In brief
- Bitcoin traded near $110,000 ahead of key U.S. inflation data, holding close to its May all-time high of $111,814.
- Investors expect May CPI to show core inflation rising 0.3%, with headline inflation at 2.4% year-over-year.
- Fed funds futures price in a 61% chance of a rate cut in September, per CME’s FedWatch Tool.
Bitcoin held above $110,000 on Tuesday, supported by sustained institutional buying and cautious investor positioning ahead of U.S. inflation data that could influence the Federal Reserve’s interest rate outlook for the remainder of this year.
The crypto was last trading at $109,900, after reaching a session high of $110,237. It is up 4.2% over the past week and has remained within reach of its May 22 peak of $111,814, CoinGecko data shows.
It comes as investors await May’s Consumer Price Index report, due at 8:30 a.m. ET on Wednesday.
Economists expect the core CPI to rise 0.3% from April, with the headline CPI up 0.2% on a month-over-month basis and 2.4% year-over-year, per MarketWatch data. Producer price data is due Thursday.
“Markets appear to be in a holding pattern as traders await fresh catalysts—particularly U.S. inflation data that could tilt Fed expectations,” Lukman Otunuga, senior market analyst at FXTM, told Decrypt. “Meanwhile, gold remains in focus, with a technical breakout potentially signaling a renewed push toward record highs.”
Stickier inflation could delay expected rate cuts and weigh on risk assets, but so far, the market outlook remains buoyant.
Fed funds futures indicate markets are leaning toward a cut in September, with a 61% probability priced in, according to the CME’s FedWatch Tool.
“The current rally is less speculative and more structurally driven than in past cycles,” Rachael Lucas, a crypto analyst at BTC Markets, told Decrypt in a statement. “Institutional capital, ETFs, and corporate treasuries are playing a significant role in creating sustained buying pressure.”
Lucas pointed to a $54.5 million leveraged long position that recently triggered upside momentum. Support remains firm around $105,500, she said.
Strategy, formerly MicroStrategy, now holds 582,000 BTC. Japan’s Metaplanet plans to raise $5.4 billion to expand Bitcoin reserves, while The Blockchain Group is targeting a $342 million raise, signs that demand remains elevated despite future market uncertainty.
In the ETF space, BlackRock’s iShares Bitcoin Trust (IBIT) has reached $70 billion in assets.
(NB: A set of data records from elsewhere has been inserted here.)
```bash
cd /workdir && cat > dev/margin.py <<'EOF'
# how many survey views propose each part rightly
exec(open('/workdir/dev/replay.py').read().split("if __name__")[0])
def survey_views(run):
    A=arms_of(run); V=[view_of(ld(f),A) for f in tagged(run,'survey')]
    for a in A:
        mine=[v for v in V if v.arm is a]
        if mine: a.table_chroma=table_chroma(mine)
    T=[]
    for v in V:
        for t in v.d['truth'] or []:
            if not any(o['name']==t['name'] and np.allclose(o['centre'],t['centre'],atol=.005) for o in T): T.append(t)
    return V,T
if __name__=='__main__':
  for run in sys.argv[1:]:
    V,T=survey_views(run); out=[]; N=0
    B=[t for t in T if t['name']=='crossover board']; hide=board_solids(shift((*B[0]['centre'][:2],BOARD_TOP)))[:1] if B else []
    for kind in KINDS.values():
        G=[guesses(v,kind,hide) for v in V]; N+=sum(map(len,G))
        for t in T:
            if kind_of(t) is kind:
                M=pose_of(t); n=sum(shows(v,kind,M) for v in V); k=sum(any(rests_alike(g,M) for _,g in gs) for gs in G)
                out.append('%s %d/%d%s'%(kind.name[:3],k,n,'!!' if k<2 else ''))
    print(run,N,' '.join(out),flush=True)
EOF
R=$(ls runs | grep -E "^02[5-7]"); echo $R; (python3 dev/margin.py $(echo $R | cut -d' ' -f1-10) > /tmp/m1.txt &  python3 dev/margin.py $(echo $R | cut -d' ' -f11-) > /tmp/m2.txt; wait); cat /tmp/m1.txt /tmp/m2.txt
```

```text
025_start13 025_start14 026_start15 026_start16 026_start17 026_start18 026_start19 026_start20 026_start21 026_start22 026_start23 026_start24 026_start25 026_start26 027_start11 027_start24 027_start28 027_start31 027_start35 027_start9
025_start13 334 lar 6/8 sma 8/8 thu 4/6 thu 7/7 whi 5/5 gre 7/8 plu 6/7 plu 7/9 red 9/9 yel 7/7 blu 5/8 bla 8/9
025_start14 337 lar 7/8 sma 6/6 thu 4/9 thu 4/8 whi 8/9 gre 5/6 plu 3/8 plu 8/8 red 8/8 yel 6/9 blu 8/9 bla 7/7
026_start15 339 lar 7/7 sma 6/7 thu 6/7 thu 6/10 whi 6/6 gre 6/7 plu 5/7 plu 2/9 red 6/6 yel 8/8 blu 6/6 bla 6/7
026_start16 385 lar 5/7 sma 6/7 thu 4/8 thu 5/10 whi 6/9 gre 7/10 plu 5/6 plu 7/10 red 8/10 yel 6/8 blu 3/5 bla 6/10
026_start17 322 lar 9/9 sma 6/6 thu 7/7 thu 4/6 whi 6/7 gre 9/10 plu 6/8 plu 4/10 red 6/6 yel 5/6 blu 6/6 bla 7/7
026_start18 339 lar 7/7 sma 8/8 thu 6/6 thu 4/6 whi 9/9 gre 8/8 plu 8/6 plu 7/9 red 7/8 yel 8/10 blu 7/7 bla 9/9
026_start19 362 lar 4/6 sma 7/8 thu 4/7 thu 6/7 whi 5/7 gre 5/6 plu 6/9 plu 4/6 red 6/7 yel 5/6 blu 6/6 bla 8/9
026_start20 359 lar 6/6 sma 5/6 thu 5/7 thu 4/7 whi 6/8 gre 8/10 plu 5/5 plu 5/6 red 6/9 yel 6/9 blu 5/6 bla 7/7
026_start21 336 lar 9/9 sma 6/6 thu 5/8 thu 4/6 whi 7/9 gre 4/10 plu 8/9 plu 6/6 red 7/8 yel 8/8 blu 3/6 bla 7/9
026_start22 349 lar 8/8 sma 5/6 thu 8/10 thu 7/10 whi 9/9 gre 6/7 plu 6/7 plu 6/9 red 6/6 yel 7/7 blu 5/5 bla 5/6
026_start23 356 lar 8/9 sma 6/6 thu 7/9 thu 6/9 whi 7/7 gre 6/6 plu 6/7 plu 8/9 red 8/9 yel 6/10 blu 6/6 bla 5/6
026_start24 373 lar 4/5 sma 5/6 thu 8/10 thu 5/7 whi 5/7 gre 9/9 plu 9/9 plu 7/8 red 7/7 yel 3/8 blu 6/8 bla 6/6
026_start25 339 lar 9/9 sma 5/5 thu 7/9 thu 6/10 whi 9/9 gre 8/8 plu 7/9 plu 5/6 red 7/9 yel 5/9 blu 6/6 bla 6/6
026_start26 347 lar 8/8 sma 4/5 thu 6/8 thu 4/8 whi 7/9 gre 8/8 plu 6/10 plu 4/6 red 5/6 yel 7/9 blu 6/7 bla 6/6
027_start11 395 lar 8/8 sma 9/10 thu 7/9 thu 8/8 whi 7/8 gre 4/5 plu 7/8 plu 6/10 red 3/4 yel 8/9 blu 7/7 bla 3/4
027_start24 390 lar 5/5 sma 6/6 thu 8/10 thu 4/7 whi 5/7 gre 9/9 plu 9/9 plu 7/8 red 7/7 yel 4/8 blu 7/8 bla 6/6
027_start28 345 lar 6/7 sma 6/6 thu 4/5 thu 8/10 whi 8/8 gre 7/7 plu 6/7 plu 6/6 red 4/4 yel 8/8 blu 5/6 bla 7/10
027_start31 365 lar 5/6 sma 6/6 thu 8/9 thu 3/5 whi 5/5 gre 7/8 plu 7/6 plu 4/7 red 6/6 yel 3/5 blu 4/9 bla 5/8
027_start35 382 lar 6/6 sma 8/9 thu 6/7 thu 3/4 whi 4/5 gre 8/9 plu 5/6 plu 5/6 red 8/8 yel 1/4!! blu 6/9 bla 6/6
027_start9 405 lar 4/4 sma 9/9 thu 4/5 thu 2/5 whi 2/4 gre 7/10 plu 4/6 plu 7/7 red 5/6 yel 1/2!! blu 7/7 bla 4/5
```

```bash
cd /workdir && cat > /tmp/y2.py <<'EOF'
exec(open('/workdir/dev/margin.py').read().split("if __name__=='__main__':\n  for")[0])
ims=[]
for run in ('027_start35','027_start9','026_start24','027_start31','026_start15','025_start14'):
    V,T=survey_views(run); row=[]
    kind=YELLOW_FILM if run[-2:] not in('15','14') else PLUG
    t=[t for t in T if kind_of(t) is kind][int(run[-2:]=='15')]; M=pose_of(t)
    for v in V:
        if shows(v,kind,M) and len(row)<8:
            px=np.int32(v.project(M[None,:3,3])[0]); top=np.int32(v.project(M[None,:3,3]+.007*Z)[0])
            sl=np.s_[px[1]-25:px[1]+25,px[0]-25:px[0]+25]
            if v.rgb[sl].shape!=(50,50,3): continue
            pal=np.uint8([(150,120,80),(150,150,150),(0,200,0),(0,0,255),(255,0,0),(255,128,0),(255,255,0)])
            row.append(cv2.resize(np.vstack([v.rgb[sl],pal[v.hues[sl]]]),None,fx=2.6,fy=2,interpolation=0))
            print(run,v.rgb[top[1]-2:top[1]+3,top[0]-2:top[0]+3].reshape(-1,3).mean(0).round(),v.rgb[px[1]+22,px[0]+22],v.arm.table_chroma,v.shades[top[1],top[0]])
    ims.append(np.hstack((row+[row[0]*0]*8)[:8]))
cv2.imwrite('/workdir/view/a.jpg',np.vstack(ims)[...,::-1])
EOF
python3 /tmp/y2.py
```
Ethereum ETFs, meanwhile, have posted 15 consecutive days of inflows, totaling $837.5 million, per CoinGlass data.
Broader macro signals have also turned supportive, with ongoing U.S.-China trade talks, the U.K. lifting its ban on crypto ETFs, and Hong Kong advancing CBDC pilots with Chainlink.
Analysts suggest that this cycle may be evolving into a “supercycle,” characterized by shallower drawdowns and increased institutional resilience.
“However, this doesn’t mean it’s without risk,” Lucas added. “Regulatory reversals, liquidity shortages, or competitive flows into other digital assets like Ethereum or Solana could put a ceiling on upside potential.”
If profit-taking picks up or the Federal Reserve signals a slower path to rate cuts, government bonds could regain appeal, posing a potential headwind for crypto prices, Lucas warned.
Still, price targets from firms including Bitwise and VanEck range from $180,000 to $200,000 by year-end and remain intact, assuming continued inflows and easing macro conditions persist.